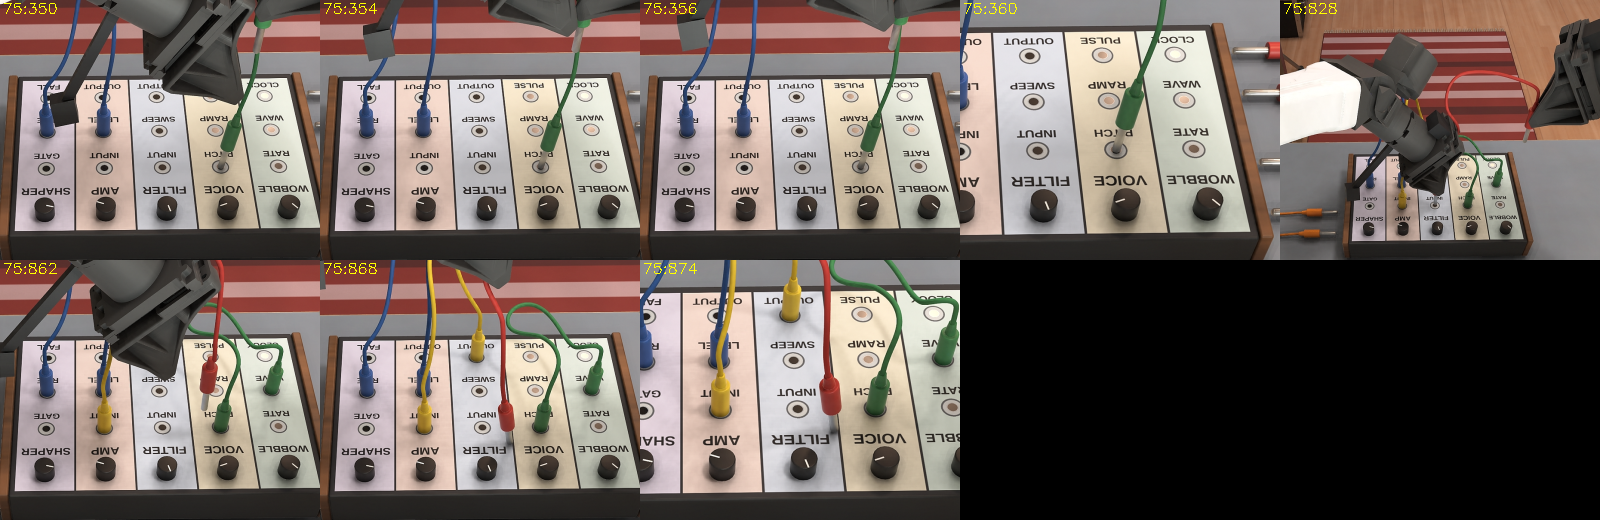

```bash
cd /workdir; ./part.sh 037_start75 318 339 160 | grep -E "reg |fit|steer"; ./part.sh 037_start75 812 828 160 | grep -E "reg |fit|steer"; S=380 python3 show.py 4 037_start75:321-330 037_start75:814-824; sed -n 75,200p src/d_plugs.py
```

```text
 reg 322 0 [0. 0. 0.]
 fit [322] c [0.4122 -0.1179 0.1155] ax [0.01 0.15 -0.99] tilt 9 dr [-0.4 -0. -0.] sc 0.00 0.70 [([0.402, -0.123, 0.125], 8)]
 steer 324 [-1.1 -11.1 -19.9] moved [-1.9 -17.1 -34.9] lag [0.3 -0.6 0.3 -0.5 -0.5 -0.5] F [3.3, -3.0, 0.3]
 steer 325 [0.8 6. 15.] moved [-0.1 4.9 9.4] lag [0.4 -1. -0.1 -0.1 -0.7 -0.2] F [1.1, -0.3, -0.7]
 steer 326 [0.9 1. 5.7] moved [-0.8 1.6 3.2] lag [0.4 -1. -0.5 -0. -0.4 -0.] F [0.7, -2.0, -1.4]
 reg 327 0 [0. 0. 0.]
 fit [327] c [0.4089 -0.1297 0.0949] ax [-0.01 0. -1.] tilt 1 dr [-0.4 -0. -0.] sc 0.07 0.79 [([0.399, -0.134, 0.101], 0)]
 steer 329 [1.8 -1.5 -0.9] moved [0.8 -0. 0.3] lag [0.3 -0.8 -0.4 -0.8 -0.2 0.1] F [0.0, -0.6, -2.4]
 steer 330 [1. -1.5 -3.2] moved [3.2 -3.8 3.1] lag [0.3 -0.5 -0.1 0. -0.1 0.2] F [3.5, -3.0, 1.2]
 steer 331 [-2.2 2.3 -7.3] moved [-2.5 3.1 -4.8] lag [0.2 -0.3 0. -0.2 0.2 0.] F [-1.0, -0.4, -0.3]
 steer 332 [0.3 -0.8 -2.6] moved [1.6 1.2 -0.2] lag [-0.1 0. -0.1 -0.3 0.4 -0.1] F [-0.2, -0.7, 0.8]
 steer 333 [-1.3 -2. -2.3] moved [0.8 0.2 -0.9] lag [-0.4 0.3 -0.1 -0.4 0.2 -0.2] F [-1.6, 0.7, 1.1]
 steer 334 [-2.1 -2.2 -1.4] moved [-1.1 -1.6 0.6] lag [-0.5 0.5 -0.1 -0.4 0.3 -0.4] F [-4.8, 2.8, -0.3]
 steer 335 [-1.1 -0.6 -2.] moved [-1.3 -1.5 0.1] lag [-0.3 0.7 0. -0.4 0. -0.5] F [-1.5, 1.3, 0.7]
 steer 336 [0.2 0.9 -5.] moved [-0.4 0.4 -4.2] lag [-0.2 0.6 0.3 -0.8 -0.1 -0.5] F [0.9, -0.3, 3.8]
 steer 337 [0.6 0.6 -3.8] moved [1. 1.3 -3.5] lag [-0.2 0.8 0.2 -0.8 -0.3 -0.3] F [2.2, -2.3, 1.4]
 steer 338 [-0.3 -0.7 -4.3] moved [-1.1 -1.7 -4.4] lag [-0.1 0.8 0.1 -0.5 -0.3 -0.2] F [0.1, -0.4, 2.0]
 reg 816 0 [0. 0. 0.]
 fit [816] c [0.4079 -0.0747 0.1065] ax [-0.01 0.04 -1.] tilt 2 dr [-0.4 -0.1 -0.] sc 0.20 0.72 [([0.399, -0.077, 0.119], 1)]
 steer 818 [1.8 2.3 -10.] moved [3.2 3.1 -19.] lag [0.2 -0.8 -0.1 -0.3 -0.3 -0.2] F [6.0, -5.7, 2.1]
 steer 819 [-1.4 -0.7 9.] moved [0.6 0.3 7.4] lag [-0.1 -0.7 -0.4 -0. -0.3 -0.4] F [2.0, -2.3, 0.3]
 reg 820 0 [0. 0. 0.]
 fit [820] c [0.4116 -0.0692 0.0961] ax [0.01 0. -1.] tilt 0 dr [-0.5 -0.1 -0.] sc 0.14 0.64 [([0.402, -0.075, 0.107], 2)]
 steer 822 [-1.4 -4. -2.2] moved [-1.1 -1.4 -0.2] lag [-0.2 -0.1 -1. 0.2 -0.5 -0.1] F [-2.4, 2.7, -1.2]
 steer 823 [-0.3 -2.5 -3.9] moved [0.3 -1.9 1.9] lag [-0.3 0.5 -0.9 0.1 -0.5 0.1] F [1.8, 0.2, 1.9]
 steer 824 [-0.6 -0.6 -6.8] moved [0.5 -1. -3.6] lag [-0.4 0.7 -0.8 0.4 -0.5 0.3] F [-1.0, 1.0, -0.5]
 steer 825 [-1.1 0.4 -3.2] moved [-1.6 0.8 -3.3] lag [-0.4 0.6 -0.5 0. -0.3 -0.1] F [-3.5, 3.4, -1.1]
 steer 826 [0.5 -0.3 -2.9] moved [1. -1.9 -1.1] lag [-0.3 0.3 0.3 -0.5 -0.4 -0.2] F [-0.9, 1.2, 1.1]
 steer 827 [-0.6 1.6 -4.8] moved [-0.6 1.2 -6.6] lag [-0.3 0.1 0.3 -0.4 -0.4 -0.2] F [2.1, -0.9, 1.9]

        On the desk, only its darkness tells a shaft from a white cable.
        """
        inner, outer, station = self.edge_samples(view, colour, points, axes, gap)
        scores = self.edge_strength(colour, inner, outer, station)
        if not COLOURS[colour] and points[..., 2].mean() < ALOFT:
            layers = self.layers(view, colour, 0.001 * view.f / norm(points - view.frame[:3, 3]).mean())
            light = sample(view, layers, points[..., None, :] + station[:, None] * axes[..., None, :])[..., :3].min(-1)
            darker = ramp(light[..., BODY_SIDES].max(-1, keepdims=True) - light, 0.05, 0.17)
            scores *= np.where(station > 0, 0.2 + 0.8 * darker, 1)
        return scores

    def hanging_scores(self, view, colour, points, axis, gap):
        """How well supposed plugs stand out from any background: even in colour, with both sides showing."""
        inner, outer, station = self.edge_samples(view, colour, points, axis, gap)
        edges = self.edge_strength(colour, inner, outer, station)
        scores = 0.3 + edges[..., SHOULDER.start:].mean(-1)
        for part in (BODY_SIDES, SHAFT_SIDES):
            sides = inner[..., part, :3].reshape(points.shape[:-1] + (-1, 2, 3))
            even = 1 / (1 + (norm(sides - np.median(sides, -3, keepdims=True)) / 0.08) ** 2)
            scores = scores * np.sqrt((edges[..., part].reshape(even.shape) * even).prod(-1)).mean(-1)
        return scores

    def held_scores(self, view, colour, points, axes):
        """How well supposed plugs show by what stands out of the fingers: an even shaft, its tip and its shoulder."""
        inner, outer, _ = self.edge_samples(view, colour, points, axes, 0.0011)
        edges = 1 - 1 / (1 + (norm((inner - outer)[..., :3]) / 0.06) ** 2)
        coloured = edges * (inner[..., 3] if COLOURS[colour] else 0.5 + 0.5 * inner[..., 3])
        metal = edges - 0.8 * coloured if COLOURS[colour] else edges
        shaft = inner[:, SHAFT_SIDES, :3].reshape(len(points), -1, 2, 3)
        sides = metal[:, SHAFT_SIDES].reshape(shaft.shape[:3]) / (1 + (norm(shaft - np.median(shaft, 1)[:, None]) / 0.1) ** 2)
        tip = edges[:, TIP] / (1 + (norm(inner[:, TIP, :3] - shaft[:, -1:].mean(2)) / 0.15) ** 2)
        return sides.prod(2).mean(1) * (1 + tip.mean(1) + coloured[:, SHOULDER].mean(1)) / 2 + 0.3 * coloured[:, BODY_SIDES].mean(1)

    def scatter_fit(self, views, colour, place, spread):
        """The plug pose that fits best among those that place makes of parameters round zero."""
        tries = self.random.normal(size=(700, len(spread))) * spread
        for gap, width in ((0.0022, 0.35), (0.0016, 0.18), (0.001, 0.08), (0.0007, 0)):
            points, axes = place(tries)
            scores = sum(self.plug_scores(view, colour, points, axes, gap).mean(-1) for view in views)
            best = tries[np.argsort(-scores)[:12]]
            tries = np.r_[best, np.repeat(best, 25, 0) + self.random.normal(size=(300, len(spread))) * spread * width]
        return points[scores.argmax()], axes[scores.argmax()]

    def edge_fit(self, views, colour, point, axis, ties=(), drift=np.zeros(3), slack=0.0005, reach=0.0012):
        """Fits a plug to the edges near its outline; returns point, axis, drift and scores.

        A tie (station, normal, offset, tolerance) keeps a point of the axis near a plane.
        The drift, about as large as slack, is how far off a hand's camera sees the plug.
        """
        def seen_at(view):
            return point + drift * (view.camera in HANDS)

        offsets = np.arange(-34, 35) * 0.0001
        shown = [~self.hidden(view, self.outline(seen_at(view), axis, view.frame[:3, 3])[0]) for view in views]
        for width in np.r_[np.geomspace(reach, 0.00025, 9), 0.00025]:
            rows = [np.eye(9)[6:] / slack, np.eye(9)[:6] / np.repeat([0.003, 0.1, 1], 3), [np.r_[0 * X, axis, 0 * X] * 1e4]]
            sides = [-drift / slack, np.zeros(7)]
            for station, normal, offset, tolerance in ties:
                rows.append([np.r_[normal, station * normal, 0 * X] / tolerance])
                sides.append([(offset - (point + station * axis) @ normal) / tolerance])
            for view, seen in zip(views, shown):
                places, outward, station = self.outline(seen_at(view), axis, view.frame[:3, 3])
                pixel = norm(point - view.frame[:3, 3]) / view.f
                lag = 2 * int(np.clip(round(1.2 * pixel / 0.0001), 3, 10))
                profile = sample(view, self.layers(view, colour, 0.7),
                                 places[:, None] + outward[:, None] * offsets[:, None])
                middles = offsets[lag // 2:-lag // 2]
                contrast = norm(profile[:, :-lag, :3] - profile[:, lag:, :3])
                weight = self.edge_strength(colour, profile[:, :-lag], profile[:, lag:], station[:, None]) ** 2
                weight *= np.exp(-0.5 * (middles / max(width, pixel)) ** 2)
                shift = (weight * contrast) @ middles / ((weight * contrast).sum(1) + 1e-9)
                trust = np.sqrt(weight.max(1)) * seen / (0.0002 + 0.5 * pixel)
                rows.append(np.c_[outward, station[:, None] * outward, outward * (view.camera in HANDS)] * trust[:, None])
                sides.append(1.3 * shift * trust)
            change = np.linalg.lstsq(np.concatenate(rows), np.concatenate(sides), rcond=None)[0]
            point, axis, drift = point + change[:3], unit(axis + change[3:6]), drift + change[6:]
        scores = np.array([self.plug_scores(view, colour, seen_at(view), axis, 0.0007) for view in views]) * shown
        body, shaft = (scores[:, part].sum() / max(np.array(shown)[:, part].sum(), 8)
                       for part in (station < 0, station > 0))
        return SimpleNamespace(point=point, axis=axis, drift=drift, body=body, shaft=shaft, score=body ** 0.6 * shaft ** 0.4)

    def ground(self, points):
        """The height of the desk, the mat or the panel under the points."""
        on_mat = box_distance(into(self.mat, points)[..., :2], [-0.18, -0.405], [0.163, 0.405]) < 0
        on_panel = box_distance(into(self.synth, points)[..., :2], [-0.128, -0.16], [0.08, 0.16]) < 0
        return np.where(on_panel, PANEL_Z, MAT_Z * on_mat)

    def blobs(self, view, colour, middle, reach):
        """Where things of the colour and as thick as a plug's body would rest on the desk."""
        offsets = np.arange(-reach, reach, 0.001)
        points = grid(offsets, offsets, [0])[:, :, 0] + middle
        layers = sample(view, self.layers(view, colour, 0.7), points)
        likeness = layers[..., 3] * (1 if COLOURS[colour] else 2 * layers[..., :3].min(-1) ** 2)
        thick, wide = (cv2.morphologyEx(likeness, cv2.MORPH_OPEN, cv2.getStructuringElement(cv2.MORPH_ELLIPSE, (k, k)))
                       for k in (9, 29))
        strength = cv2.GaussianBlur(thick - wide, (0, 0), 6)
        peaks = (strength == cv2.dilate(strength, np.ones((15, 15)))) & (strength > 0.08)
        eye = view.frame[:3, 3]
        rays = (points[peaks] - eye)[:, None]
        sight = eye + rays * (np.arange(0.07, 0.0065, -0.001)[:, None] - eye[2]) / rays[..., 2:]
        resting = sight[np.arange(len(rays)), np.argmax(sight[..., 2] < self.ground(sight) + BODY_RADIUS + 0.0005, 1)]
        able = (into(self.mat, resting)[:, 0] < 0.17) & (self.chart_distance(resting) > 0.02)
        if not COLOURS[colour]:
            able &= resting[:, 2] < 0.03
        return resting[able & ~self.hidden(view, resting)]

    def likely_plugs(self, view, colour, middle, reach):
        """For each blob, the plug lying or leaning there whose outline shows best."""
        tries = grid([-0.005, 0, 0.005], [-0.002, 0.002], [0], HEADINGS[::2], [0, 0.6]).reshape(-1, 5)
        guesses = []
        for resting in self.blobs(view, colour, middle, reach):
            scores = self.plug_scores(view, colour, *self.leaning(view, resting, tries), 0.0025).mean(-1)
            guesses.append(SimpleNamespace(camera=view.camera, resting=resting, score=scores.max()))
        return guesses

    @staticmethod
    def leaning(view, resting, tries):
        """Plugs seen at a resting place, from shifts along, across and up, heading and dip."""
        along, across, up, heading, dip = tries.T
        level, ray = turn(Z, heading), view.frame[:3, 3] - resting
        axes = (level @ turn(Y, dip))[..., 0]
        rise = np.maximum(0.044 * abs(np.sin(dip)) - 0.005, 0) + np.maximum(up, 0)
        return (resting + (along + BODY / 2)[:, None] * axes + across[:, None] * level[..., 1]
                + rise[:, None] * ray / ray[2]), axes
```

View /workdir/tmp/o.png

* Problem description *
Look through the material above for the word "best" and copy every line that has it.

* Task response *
        """The plug pose that fits best among those that place makes of parameters round zero."""
            best = tries[np.argsort(-scores)[:12]]
            tries = np.r_[best, np.repeat(best, 25, 0) + self.random.normal(size=(300, len(spread))) * spread * width]
        """For each blob, the plug lying or leaning there whose outline shows best."""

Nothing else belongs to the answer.